Alerting
Alerting keeps your team updated if your app’s performance degrades. Alerts can be configured on the app as a whole as well as on individual endpoints and background jobs. Metrics include:
Web Requests:
- Mean Response Time
- 95th Percentile Response Time
- Apdex
- Error Rate
- Throughput
- Queue Time
Background Jobs:
- Mean Response Time
- Error Rate
- Throughput
- Queue Time
Setting Up Alerts
There are four parts to alerting, the alert event, the alert conditon, the notification group, and notification channels.
While we will discuss them in this order, it makes more sense to actually create these in reverse order. Starting with first creating a notification channel, then adding this notification channel to a notification group, then assigning this notification group to be notified when alerts are created from the alert condition.
To get started, head to your org’s settings menu:
Alert event:
An alert event is created anytime the threshold is passed for an alert condition. This alert event will either be an open event, or a closed event. For example, see the Slack notification alerts below:
Alert Conditions:
An alert condition is what creates the alert events. Alert conditions are set to check for if the payloads we have received are either great than or lower than one of the metrics listed above.

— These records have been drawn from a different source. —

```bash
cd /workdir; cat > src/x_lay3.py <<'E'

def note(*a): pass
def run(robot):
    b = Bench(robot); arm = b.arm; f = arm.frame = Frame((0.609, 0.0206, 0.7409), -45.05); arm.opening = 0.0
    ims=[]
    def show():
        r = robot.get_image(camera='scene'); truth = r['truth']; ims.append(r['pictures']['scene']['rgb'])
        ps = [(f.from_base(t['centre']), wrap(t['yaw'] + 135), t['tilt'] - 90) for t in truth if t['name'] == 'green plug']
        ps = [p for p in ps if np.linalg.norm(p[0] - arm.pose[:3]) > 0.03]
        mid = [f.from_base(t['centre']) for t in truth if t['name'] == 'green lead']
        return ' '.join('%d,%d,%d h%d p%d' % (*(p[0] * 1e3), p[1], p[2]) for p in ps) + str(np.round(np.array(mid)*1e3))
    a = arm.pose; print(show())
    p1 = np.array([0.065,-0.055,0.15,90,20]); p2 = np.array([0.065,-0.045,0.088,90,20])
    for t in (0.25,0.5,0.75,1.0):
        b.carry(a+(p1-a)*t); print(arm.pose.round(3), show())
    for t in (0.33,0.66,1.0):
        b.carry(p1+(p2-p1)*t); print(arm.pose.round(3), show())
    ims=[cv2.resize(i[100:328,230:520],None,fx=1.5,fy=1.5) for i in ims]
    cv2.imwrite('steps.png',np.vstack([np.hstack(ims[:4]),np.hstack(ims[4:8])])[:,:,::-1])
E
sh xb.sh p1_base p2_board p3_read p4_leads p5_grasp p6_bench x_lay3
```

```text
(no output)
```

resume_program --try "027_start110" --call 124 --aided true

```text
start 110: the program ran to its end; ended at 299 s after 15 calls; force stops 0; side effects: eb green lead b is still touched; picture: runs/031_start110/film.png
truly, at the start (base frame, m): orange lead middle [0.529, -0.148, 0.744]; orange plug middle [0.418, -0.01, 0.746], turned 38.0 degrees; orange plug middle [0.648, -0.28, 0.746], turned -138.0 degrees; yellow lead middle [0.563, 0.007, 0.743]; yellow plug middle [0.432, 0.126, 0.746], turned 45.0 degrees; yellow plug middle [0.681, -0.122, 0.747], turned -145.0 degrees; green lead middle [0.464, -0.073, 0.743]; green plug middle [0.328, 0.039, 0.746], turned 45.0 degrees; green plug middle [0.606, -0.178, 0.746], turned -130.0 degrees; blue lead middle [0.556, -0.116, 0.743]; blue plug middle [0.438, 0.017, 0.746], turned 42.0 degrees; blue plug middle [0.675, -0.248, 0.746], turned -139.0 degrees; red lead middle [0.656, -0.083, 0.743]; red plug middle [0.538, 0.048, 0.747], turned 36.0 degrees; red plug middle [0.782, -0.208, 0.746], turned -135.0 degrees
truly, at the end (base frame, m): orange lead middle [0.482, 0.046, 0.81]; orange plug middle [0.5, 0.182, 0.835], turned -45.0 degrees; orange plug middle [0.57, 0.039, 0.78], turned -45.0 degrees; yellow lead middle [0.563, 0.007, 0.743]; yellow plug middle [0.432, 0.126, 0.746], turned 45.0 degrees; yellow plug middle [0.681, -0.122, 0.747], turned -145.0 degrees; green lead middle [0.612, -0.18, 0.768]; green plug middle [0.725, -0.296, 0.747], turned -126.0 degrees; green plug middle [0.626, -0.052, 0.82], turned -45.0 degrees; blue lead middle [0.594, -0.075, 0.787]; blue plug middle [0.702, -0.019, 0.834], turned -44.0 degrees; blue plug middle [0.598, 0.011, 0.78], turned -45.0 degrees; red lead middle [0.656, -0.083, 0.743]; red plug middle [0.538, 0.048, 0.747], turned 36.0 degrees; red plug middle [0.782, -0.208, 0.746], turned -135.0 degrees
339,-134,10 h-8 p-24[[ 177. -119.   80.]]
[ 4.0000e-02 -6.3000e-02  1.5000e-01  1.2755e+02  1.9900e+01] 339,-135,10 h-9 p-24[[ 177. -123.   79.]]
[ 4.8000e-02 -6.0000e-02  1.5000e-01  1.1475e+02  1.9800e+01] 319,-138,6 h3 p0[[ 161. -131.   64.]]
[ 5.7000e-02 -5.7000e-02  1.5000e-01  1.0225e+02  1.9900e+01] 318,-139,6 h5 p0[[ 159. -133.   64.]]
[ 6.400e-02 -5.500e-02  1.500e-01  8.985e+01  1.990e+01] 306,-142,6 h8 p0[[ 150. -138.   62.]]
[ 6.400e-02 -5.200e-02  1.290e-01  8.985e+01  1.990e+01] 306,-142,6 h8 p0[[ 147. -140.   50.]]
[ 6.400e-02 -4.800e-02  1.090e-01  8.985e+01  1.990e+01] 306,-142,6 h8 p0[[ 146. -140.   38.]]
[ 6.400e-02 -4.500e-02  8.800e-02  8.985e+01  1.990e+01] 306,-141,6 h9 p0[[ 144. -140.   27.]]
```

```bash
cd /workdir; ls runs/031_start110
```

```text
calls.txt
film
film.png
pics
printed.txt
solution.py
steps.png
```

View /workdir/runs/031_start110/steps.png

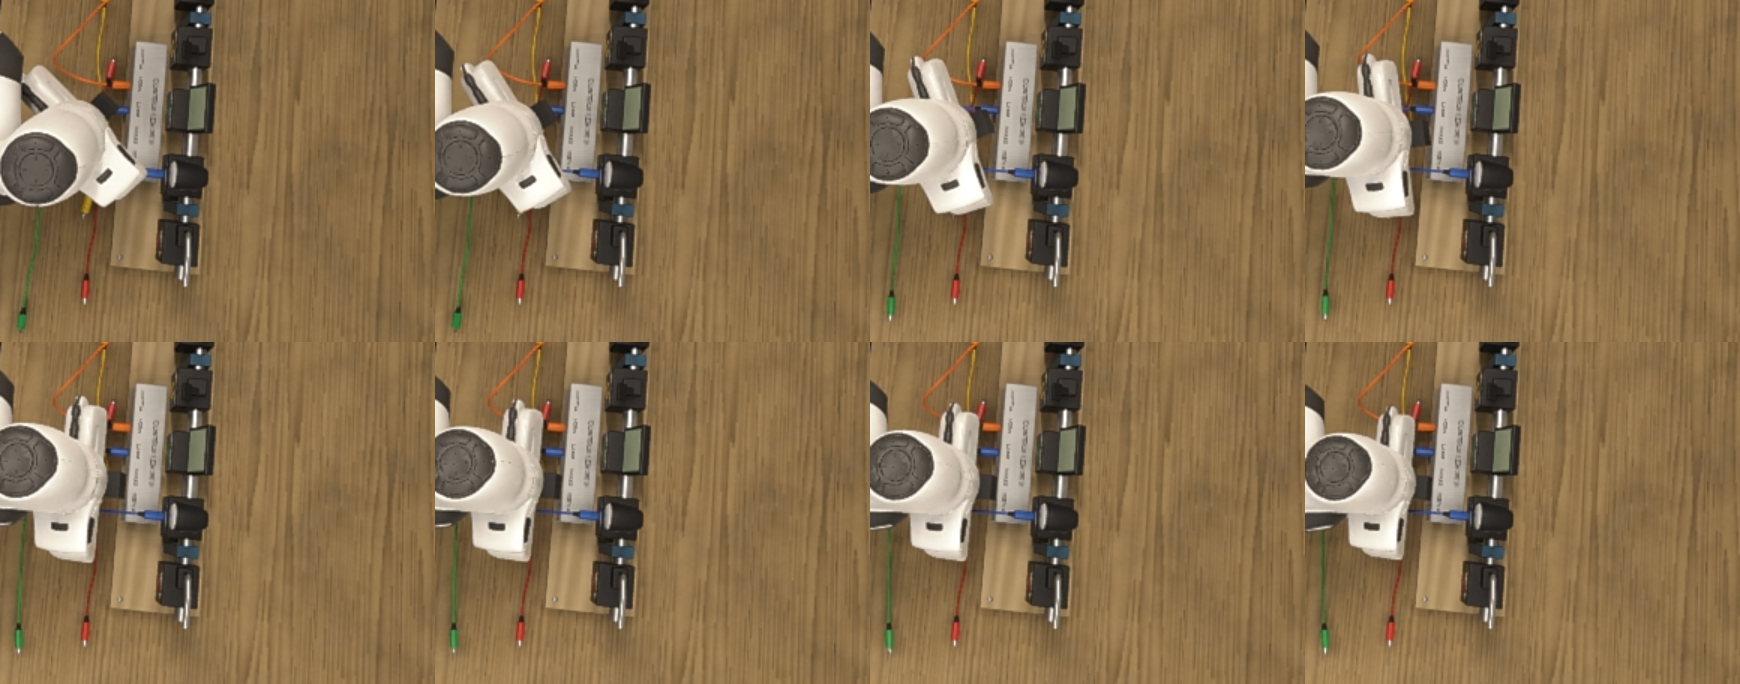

For example, you can set an alert condition to trigger an alert whenever throughput for all your endpoints exceeds 1000 RPM:
Notification group:
When an alert condition’s threshold has been passed, and an alert has been created, the alert condition will notify the notification group. The notification group will then pass this message to all of its notification channels. For example, if a Slack notification channel, an email notification channel, and a Splunk notification channel are all part of the same group, they will all be notified of the alert event (they will receive both open and close events).
Notification Channel:
A notification channel belongs to a notification group, and is a specific channel that you want to notify. Alerting integrations aren’t just limited to a single notification. For example, you can have multiple Slack notification channels, with each notifying a different slack… channel. A better example is PagerDuty, you can have multiple PagerDuty notification channels, with each channel having a different alert level.